Apple was previously fined 1.1 billion euros by France in 2020 for anti-competitive agreements with two wholesalers, a fine that was later reduced by an appeals court.

Big technology companies like Apple and Google have come under increased scrutiny due to competitive concerns. Google is appealing against fines of more than 8 billion euros imposed by the EU in three separate competition investigations.

Apple has successfully defended against a lawsuit by Fortnite developer Epic Games alleging that its app store was an illegal monopoly.
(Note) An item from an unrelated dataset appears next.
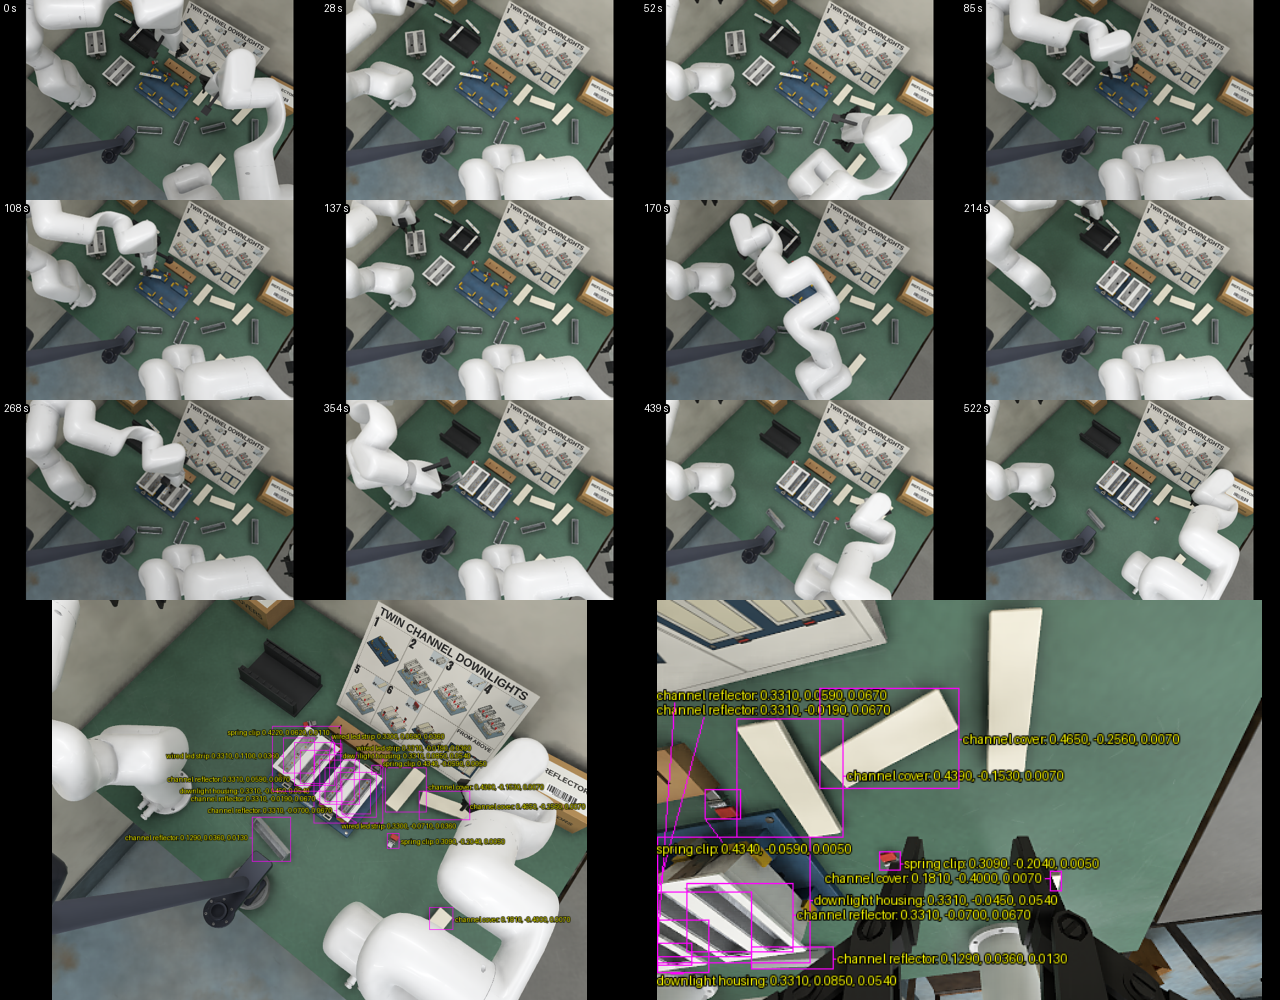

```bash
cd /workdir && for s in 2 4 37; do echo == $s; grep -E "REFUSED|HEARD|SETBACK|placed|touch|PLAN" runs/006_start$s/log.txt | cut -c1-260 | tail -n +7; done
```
In December, Epic won a similar lawsuit against Google.

Last month, Apple announced that it would allow EU customers to download apps without using its own app store, in response to the EU’s digital market law.

Source: www.theguardian.com

Spotify initiates ‘divestment’ in France in response to new music streaming tax

Spotify is withdrawing support from two music festivals in protest of a controversial new tax on the French-operated music streaming platform, with further action expected in the coming months. is threatening.

Antoine MoninManaging Director of Spotify in France and Benelux, took me to X This week we will criticize new tax All music streaming services will be subject to a levy of 1.5% to 1.75%, the proceeds of which will be donated to the National Music Center (CNM). Founded in 2020 To support the French music sector.

All major music streaming platforms have joined together to oppose the new law, including Apple, Google’s YouTube, and local company Deezer, but Spotify has been the most vocal.Following last week’s announcement, Spotify the movement said said it was a “real blow to innovation” and was assessing its next move.

The company has now given a first look at what these moves will look like, with Monin saying it will withdraw its support: Francofolie de la Rochelle And that Printemps de Bourges We are supporting the festival starting in 2024 through financial and other on-site resources. “Other announcements will follow in 2024,” Monin added, but did not elaborate on what those measures would be.

Tete a Tetes

It’s worth noting that Spotify has recently gotten into trouble. Tete a tete Negotiations are underway with the Uruguayan government over a new law that promises “fair and equitable” remuneration for all artists involved in recordings. Spotify would have to pay rights holders twice for the same track under this law, Therefore, stop operating in that country. The company then made a 180-degree turn after receiving assurances from the government that music streaming platforms would not be expected to incur any additional costs resulting from the law.

France is different in that it is probably a much larger market for Spotify and an exit is not a viable course of action. And, as Monin hinted last week, that action plan is likely to focus on reallocating resources to other markets.

“Spotify will have the means to absorb this tax, but Spotify will stop investing in France and invest in other markets,” Monnin said. in an interview Last week on France Info. “France does not encourage innovation or investment.”